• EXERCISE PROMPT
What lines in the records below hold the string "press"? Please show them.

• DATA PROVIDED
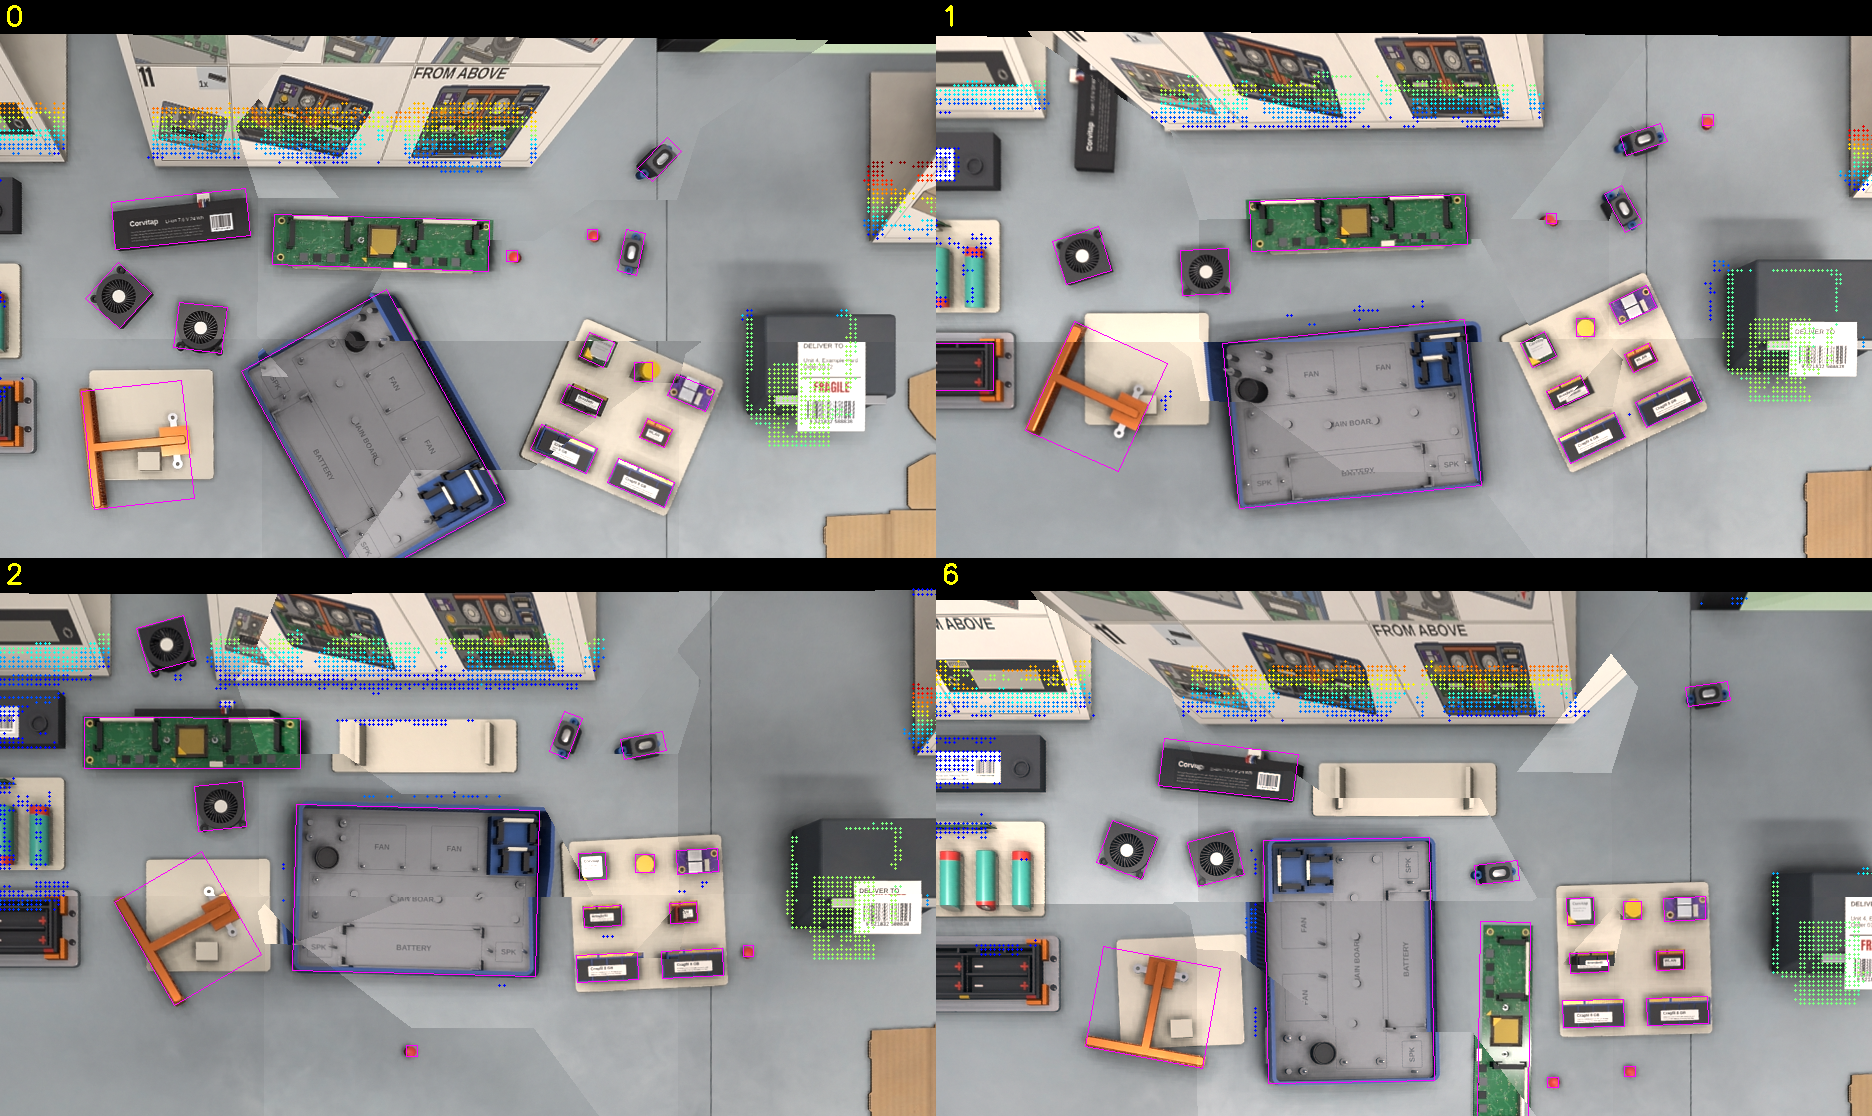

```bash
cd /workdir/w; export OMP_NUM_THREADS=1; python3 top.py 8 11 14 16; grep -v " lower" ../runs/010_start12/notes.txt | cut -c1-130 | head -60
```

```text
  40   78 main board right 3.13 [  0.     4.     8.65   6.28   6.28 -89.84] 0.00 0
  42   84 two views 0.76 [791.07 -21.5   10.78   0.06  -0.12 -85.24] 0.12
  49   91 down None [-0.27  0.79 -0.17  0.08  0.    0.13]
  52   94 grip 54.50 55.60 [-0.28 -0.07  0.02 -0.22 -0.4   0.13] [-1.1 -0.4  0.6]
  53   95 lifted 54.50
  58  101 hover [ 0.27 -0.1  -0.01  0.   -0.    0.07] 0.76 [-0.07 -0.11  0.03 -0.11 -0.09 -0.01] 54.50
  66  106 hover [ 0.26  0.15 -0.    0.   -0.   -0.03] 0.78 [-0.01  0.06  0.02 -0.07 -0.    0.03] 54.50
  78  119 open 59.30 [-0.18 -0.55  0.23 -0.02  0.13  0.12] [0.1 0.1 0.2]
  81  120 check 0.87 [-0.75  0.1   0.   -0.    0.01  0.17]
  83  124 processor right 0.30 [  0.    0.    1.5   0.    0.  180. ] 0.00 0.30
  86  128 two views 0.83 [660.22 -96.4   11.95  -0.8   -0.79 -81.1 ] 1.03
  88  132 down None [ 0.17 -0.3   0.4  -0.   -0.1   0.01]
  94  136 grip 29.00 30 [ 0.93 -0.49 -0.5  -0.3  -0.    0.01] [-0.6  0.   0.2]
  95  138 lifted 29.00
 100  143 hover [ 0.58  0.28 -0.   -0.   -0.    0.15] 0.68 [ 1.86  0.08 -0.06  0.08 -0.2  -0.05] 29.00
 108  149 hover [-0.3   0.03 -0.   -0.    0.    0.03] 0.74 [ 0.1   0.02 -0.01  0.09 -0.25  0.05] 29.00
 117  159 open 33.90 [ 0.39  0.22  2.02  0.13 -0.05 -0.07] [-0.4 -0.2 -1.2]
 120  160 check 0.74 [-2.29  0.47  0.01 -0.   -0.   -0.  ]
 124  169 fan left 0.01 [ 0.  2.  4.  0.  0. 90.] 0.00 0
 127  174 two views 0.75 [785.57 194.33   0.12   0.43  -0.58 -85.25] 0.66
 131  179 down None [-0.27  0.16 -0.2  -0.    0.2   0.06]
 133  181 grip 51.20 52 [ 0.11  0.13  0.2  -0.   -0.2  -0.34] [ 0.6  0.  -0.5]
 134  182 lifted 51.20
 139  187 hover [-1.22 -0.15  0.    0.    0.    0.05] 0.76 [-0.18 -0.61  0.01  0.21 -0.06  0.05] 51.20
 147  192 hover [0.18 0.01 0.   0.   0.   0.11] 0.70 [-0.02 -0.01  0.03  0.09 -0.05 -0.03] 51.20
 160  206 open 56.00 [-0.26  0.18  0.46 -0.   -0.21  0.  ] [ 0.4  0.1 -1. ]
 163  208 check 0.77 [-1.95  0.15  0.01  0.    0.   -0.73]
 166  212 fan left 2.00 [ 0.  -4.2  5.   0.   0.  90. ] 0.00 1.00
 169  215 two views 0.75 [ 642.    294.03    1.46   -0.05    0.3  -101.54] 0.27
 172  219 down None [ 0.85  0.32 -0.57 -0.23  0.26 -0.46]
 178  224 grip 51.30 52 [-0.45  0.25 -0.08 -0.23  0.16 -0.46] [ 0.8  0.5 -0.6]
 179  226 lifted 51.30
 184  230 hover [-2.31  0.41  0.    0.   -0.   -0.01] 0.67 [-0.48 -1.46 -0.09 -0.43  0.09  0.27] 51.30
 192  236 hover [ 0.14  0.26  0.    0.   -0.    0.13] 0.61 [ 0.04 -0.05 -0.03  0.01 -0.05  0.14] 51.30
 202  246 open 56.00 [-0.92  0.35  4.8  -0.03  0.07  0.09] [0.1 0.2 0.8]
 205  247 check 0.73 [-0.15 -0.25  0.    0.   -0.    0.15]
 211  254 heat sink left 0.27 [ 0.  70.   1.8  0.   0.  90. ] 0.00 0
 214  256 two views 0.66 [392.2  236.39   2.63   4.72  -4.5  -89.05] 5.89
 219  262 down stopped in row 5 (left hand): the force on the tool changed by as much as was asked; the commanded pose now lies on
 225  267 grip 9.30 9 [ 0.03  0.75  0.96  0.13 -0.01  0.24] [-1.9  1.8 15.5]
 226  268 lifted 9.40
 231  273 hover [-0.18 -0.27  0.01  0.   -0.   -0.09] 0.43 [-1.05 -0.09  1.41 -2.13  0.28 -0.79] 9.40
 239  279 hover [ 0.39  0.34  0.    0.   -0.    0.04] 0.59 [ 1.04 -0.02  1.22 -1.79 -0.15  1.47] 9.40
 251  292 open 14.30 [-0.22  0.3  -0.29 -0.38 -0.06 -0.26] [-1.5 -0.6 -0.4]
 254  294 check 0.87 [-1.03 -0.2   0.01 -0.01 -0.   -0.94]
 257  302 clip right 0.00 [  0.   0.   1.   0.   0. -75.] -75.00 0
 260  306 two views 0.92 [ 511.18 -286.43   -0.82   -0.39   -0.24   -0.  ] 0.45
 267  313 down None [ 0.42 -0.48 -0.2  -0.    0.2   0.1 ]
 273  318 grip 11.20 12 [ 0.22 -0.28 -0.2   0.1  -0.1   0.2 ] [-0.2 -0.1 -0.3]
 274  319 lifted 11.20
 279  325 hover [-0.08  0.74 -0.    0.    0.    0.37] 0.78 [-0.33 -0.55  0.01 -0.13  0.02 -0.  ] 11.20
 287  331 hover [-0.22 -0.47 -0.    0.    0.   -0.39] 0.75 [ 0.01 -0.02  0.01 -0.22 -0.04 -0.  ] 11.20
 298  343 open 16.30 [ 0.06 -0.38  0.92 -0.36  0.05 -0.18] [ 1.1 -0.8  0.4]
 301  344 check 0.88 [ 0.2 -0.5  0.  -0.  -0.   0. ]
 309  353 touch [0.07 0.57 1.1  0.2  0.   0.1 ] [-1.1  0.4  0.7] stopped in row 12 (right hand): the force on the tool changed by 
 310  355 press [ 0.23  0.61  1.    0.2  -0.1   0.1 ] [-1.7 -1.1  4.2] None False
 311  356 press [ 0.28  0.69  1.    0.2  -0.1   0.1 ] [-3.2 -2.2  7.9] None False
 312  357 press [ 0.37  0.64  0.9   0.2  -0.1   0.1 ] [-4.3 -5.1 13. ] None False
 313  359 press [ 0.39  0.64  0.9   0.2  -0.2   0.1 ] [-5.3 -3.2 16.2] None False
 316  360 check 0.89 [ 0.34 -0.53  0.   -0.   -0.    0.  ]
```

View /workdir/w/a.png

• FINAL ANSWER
 310  355 press [ 0.23  0.61  1.    0.2  -0.1   0.1 ] [-1.7 -1.1  4.2] None False
 311  356 press [ 0.28  0.69  1.    0.2  -0.1   0.1 ] [-3.2 -2.2  7.9] None False
 312  357 press [ 0.37  0.64  0.9   0.2  -0.1   0.1 ] [-4.3 -5.1 13. ] None False
 313  359 press [ 0.39  0.64  0.9   0.2  -0.2   0.1 ] [-5.3 -3.2 16.2] None False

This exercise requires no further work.